When she was still doing field work, graduate student Schmidt would also take advantage of the pond's dry season to set up instrumentation in its base. After three years of taking measurements and pumping water samples from the bottom of the filled pond, she is now analyzing her data.
Schmidt has been studying the quality of the water as it moves through the bottom of the recharge pond. In particular, she analyzed the removal of nitrate, a form of nitrogen.
"In agricultural areas, nitrogen pollution is a common problem," Schmidt said. Nitrate leaches into water from fertilizer runoff from farms and from septic systems.
Infants who drink nitrate-contaminated water can become seriously ill and can die if left untreated, according to the Environmental Protection Agency. A byproduct of nitrate made in the digestive system prevents blood cells from carrying oxygen and can cause shortness of breath and blue baby syndrome.
She finds that about half the nitrate is removed from the water as it travels just three feet or so through the pond's sandy bottom. Naturally occurring bacteria convert the nitrate into harmless nitrogen gas, the main component of Earth's atmosphere.
"The ultimate goal is to get a lot of water into the ground, but we are also achieving a water-quality improvement," Schmidt said.
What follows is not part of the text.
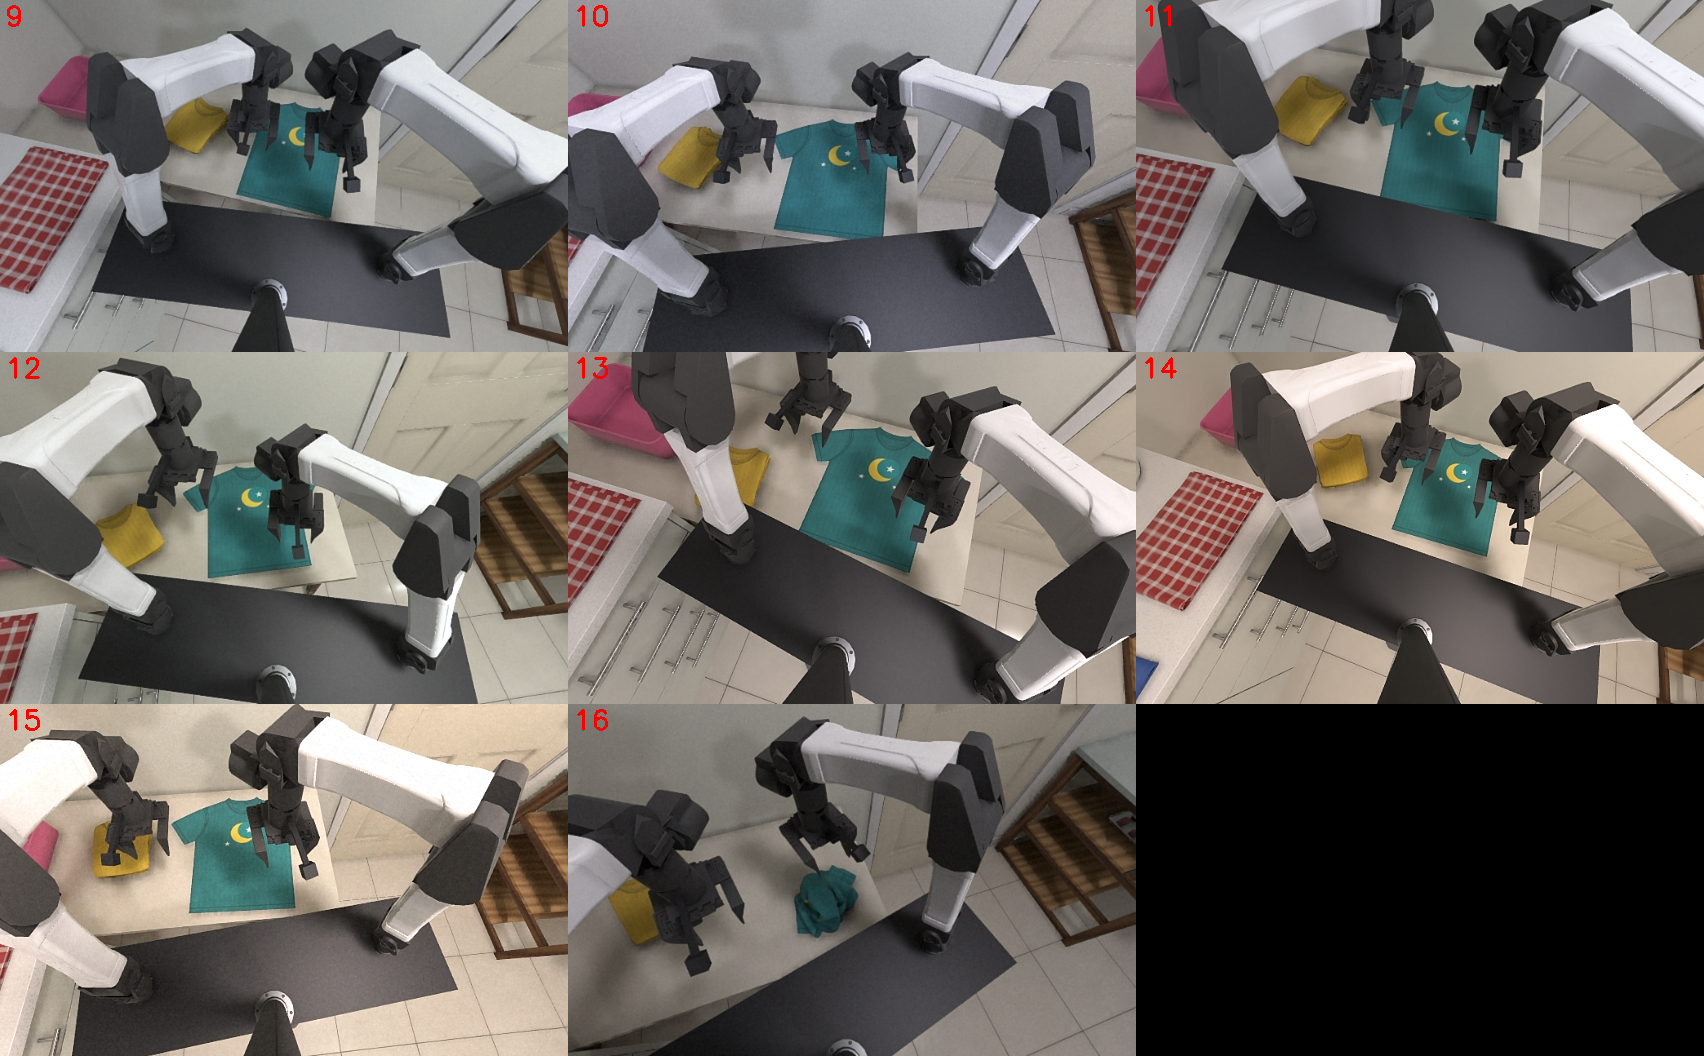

That level of reduction is on par with forcing water through patches of vegetation, such as those found in wetlands, a common strategy for management of contaminants like nitrates, she said.
The results of Schmidt's nitrogen study may help the Pajaro Valley Water Management Agency decide whether to use recycled water in the recharge pond, said Lockwood, the principal geoscientist for the agency.
Recycled water is an important source of alternative water for Monterey County. Since 1998, the Castroville Seawater Intrusion Project has sent about 45 billion gallons of recycled water to farmlands in the Castroville area, according to Keith Israel, general manager of the Monterey Regional Water Pollution Control Agency.
The UC Santa Cruz study could also help the agency understand the physical processes driving recharge within the basin, Lockwood said.
In 2012, the agency will form a new basin management plan, or BMP, which guides the major projects and programs the agency pursues, with the goal of solving the overdraft problem in the basin, he said.
"Hopefully, our data can help them during the drafting of the BMP," UCSC's Fisher said. "We want to provide them with information they can use."